MONEY MAKES THE CRICKET WORLD GO ROUND…

24 April 2008

...but will cricket in Ireland get on the Twenty20 bandwagon?

MONEY MAKES THE CRICKET WORLD GO ROUND…

It’s all happening in the cricket world these days with the Indian Premier League doing what Kerry Packer did 31 years ago and dropping a bomb into the formal structure of the game. It didn’t take a rocket scientist to work out how to attract all the top players in the world to a game of bang, wallop and smash, it just took buckets full of cash! Packer did it in much the same way, because when all’s said and done, cricketers want to make the most of their talents and that means their services are available to the highest bidder.

The rebel Indian Cricket League led the way in India with their Twenty20 tournament quickly followed by the mega bucks openly touted by the Indian Premier League. Almost immediately the top players were falling over each other to enlist, and a host of premature retirements from top performers in Australia and New Zealand left nobody in any doubt where priorities lay. After all, there’s no comparison between Twenty20 cricket and test cricket in sporting terms, but when you can earn ten times as much for doing ten times less it’s not too difficult to do the Math and come up with the best option.

Twenty20 cricket has created its own unique cricket hype and with all the razzamatazz going on off the field, the sporting public has understandably been wooed by its entertainment if not its sporting attributes. Let’s face it, you could turn the batting order upside down in 20 overs cricket and the scoreline would hardly be affected, and virtually any donkey could bowl as the batsmen are going to attack irrespective of where the ball is pitched. At least 90% of the wickets that fall in these 20 overs thrashes are the result of batsman errors, but who cares, as this is circus and let’s get on with the show.

Not all the top cricket players in the world are singing the praises of the Indian Premier League right now, especially the players that are not in it! Leading the dissenters are the English players who are committed to central contracts that pale into insignificance beside the buckets of cash on offer in India. But their solution is simple…. let’s have a tournament of our own!

Sir Allen Stanford has already shown what can be done in the West Indies and it’s no surprise that he’s strongly pushing the ECB towards this concept and at the same time throwing down a gauntlet of US$20 million to the England team to play his West Indies Select XI on his ground in Antigua with a winner take all prize. Texan billionaire Stanford has marketed his own Caribbean Twenty20 tournament to perfection with huge prize money and lucrative fees to the once-suspicious media icons, all of who are now on the Twenty20 bandwagon because they are on the payroll. Nobody needs to make a stand on the cricket ethics of this crude form of the sport, because there’s so much money at stake and everyone feels entitled to a slice of the cake.
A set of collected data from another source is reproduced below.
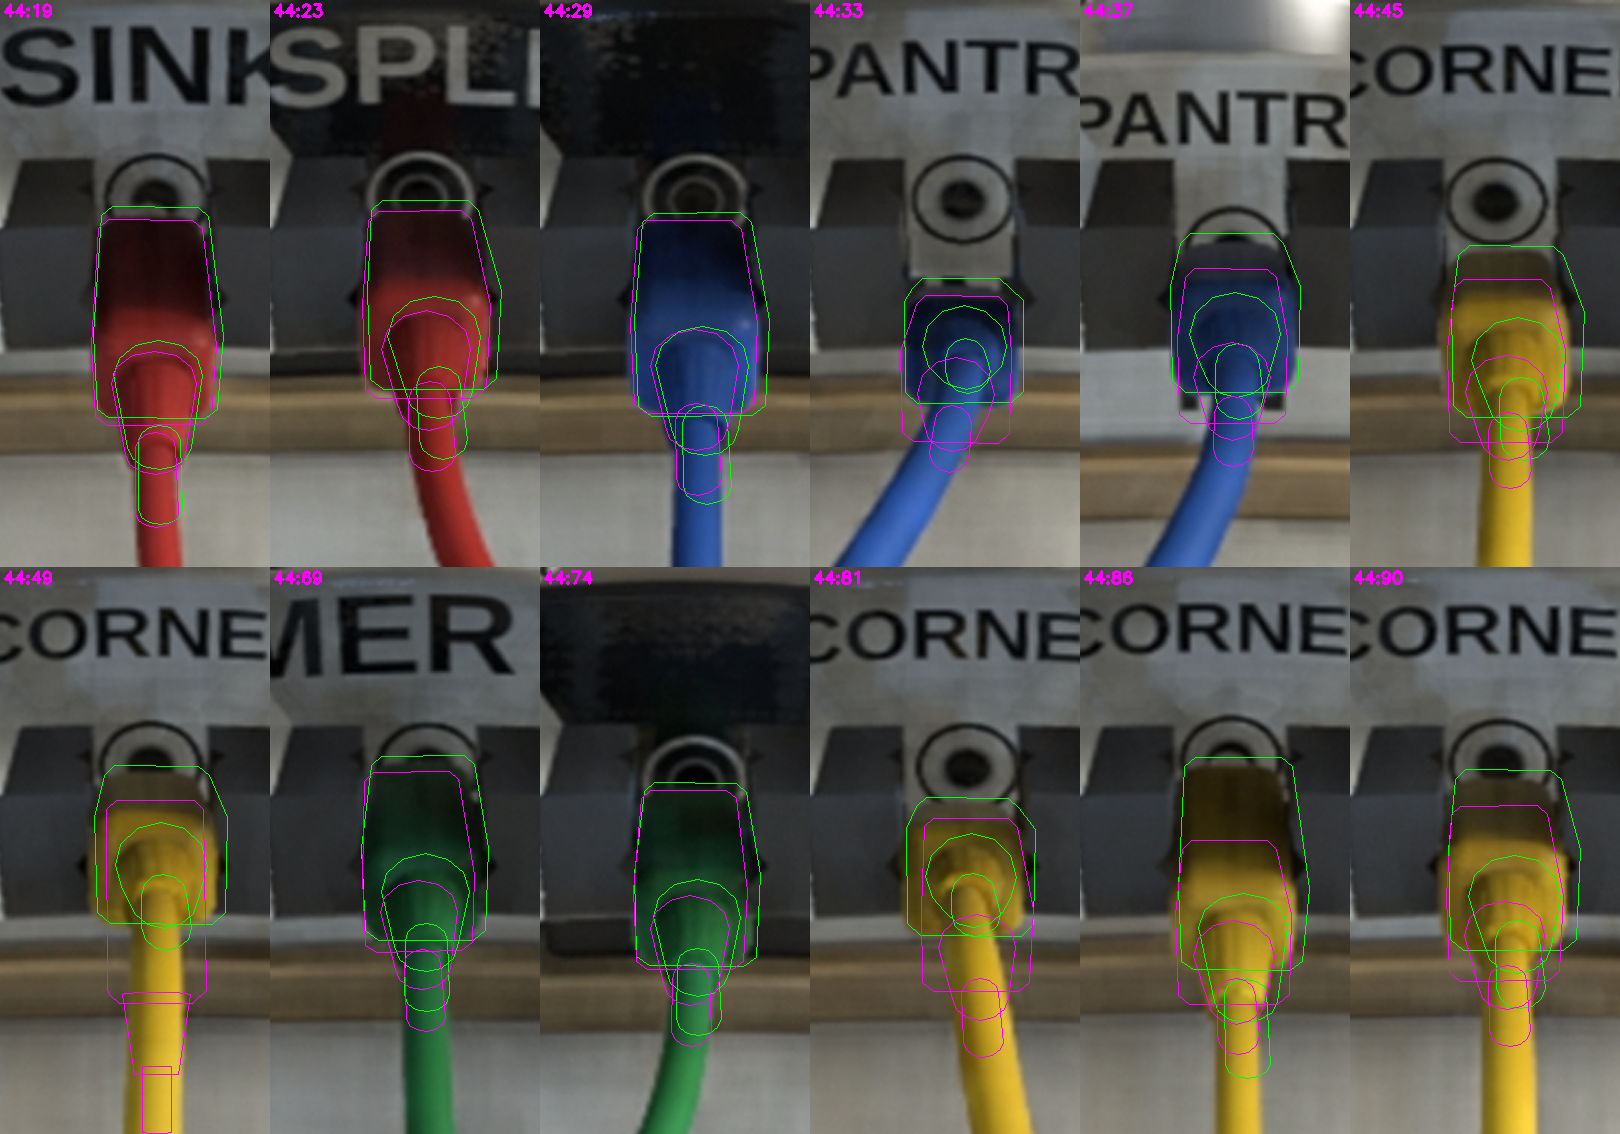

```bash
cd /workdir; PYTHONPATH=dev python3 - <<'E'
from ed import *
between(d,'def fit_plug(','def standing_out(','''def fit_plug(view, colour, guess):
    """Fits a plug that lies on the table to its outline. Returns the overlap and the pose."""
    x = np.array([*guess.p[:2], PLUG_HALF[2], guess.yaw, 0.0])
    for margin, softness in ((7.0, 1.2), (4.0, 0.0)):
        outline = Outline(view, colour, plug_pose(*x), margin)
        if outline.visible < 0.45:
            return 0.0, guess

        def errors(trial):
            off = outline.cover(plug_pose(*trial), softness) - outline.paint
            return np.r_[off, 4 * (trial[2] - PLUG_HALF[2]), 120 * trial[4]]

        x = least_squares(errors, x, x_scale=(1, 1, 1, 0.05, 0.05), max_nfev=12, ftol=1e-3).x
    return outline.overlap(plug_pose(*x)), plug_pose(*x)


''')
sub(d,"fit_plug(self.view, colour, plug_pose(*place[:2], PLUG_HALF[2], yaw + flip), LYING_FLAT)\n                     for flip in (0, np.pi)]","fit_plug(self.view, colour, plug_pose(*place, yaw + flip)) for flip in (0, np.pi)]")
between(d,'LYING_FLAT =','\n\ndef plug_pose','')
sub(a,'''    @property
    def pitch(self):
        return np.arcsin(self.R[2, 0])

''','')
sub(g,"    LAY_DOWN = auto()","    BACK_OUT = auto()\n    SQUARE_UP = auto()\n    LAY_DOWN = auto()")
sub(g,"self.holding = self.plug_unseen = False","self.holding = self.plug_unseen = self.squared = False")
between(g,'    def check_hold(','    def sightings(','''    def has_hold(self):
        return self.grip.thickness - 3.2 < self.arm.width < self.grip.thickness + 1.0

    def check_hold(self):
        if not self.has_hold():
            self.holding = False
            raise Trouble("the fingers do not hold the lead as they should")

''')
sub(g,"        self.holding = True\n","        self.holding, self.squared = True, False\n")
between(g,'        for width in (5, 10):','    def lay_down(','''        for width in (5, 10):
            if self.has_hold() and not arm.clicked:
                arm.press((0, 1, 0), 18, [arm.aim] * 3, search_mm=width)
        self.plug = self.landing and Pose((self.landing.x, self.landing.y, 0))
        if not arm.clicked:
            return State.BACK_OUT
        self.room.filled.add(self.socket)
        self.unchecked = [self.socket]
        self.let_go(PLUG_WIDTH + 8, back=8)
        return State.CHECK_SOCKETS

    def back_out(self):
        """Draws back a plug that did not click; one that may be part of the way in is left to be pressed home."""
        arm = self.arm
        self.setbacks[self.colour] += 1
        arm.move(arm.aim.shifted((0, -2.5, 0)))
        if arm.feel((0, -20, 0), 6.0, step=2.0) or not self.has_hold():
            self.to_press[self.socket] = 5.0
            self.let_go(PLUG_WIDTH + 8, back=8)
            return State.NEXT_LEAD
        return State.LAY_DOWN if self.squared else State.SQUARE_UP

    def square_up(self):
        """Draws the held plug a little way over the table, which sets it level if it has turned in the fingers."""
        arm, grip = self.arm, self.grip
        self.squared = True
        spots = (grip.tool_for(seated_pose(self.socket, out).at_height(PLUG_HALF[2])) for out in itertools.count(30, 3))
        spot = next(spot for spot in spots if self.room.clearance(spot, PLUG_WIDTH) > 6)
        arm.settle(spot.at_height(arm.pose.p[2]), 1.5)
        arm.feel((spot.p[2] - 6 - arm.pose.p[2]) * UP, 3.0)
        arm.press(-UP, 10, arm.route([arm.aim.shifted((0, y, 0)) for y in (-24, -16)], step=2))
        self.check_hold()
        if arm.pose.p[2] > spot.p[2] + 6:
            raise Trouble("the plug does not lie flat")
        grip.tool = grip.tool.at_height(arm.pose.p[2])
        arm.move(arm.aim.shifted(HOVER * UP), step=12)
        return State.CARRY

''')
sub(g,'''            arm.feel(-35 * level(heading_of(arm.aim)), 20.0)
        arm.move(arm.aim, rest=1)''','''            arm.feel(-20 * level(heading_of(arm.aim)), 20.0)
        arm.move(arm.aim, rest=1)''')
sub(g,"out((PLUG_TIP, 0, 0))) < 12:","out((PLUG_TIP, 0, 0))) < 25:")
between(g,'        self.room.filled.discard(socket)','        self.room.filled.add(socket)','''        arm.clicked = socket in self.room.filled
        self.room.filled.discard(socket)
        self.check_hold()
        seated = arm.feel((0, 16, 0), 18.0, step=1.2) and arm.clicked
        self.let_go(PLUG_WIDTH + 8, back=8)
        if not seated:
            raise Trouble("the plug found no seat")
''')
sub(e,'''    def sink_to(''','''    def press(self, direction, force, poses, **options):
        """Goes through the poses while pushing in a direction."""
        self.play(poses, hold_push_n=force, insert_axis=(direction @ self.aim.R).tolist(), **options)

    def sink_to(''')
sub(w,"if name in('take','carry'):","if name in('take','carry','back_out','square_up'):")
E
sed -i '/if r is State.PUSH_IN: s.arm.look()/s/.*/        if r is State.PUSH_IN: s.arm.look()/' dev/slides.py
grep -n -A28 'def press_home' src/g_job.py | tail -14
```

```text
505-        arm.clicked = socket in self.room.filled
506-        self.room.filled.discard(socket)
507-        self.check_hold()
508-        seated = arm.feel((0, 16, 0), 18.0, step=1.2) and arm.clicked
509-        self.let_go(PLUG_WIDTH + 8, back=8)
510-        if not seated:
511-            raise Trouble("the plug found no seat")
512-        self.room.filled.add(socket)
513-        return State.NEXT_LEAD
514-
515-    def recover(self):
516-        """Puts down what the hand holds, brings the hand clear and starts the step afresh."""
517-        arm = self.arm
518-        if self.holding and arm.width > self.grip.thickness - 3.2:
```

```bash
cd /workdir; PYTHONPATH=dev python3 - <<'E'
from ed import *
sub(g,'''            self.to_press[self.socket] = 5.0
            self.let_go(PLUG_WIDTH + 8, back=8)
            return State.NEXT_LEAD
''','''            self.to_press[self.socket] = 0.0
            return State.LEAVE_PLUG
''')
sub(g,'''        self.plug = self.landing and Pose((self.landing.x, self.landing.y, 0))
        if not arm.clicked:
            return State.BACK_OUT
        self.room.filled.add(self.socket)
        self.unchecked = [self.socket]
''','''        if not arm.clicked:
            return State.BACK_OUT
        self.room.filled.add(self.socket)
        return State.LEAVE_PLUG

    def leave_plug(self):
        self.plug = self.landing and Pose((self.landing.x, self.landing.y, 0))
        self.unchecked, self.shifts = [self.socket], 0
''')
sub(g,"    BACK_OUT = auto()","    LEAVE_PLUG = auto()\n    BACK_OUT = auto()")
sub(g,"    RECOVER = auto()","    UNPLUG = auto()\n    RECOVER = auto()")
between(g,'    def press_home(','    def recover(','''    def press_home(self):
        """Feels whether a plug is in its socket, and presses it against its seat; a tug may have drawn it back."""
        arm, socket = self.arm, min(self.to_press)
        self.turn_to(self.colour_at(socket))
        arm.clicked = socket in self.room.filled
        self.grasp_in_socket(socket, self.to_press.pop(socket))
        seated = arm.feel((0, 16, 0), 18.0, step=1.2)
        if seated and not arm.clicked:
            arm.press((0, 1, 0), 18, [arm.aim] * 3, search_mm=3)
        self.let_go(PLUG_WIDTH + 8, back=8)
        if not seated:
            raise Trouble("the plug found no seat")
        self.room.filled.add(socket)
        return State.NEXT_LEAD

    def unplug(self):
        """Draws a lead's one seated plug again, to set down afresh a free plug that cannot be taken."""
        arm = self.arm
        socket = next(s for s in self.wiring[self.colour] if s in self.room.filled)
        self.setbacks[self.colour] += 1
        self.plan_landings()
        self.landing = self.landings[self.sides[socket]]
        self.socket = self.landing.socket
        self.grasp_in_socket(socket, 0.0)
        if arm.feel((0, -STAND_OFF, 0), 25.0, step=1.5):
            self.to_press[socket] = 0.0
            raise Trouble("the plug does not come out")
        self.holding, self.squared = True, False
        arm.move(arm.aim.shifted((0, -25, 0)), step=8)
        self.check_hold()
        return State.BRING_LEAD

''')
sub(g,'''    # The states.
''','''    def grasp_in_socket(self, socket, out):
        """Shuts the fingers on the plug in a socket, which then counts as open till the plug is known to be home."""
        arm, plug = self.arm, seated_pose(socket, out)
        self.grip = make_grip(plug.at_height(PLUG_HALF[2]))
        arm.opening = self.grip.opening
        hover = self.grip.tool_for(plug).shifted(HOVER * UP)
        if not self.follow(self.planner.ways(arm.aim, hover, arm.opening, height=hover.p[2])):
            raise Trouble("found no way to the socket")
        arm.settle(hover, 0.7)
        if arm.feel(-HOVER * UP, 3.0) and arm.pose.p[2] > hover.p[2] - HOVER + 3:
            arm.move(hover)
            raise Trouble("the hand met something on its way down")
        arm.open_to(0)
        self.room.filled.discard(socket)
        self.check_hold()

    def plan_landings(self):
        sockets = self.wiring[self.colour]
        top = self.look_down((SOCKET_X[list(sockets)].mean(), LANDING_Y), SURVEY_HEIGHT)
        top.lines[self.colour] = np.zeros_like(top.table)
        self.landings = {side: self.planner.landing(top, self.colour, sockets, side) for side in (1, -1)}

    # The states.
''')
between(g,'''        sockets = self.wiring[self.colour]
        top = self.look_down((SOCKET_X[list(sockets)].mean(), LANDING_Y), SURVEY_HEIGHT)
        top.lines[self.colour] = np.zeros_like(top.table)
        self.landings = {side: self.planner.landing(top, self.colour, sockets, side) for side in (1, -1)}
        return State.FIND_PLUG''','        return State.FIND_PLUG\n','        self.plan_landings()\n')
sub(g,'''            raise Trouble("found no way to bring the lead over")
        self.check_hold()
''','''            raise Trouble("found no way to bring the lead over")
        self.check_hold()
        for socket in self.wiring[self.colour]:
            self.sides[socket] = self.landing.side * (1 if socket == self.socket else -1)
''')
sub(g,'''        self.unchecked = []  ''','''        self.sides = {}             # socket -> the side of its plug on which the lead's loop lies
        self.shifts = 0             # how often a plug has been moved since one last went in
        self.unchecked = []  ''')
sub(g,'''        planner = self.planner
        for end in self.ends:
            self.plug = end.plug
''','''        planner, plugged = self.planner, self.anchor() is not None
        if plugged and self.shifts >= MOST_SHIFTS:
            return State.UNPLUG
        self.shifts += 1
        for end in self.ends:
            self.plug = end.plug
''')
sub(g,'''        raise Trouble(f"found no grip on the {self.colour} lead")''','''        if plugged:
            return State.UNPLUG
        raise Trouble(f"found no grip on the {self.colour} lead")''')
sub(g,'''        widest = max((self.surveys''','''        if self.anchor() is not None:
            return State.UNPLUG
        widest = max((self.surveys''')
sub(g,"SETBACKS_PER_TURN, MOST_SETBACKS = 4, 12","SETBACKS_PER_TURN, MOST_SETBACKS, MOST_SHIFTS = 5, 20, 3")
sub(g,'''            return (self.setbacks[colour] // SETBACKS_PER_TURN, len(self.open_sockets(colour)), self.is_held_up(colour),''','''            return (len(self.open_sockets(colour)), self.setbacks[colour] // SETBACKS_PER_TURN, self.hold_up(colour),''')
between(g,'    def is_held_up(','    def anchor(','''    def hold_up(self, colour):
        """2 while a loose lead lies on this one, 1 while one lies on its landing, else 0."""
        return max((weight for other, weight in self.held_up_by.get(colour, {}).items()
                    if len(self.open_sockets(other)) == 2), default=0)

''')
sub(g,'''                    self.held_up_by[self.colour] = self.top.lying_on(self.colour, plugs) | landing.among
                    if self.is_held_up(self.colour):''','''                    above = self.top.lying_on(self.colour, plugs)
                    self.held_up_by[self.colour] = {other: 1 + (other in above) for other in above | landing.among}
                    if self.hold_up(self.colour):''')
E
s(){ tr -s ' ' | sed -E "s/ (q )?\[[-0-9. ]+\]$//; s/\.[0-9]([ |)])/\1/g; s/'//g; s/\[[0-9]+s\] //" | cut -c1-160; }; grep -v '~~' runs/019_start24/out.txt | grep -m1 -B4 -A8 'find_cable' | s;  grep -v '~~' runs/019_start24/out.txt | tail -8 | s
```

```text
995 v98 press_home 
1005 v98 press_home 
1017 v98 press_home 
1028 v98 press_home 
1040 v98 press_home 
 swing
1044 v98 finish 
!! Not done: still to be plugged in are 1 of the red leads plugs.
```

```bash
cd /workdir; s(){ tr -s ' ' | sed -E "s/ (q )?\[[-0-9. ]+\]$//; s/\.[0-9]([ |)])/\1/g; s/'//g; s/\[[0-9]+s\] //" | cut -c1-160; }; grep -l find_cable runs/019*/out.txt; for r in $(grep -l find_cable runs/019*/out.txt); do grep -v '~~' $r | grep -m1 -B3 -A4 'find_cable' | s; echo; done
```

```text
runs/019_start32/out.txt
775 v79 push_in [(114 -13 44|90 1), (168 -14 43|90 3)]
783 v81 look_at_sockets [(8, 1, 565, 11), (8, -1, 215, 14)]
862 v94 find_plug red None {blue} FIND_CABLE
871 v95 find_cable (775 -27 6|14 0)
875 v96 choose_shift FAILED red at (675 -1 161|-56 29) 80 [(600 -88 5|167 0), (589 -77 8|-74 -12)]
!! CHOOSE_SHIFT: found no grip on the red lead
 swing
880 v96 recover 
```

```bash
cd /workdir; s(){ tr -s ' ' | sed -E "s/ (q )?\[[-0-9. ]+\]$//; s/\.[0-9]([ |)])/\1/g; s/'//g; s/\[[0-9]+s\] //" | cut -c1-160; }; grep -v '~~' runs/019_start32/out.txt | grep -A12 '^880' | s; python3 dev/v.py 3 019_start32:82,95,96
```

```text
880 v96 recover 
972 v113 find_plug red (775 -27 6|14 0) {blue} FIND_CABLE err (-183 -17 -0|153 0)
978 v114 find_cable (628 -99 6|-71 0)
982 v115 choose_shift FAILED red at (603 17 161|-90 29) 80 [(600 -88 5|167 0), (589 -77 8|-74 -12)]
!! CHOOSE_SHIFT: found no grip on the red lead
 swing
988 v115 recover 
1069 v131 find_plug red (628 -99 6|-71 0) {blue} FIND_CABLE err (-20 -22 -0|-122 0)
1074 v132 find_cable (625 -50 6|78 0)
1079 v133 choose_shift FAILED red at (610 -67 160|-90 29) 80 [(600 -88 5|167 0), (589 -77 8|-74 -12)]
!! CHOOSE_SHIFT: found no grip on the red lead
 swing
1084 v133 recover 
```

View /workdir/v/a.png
Just what’s in it for Irish cricket is another story, but surely we must be able to step on the bandwagon ourselves and get a slice of the action? After all, we’ve been playing Twenty20 cricket for at least 40 years but it was never going to be a revolutionary marketing bonanza under the banner of the Midweek League. Not much has changed in the rules in eitherIndiaor Antigua, but add a few million dollars, some loud music, colourful pyjamas, beautiful cheerleaders and dancing girls, and suddenly you have the ‘Wow” factor.  Little wonder all the big names on and off the field are now involved because big bucks have guaranteed their presence.

The NCU has its own Twenty20 competition, which has been savaged by poor weather in the last two years, and at least one club has its own competition. But surely there’s an opportunity for something bigger and better that could catapult Irish cricket in the popularity stakes if professionally promoted and marketed. Yes, you need a rich donor to make it happen, but before that you need vision and enterprise to formulate a game plan and set it before prospective sponsors. It could be an Irish inter-city competition, a club competition, a franchise arrangement, a county competition, an inter-union competition or a pro-am celebrity competition. Indeed it could be anything as anything goes in spontaneous instant cricket because it is all about entertainment and big hitting is entertainment in 20 overs thrashes.

Will we be able to lure a rich backer to the Emerald Isle to cash in on this new phenomenon, or will we watch in the wings as other entrepreneurs across the cricketing world make the most of this unique golden opportunity?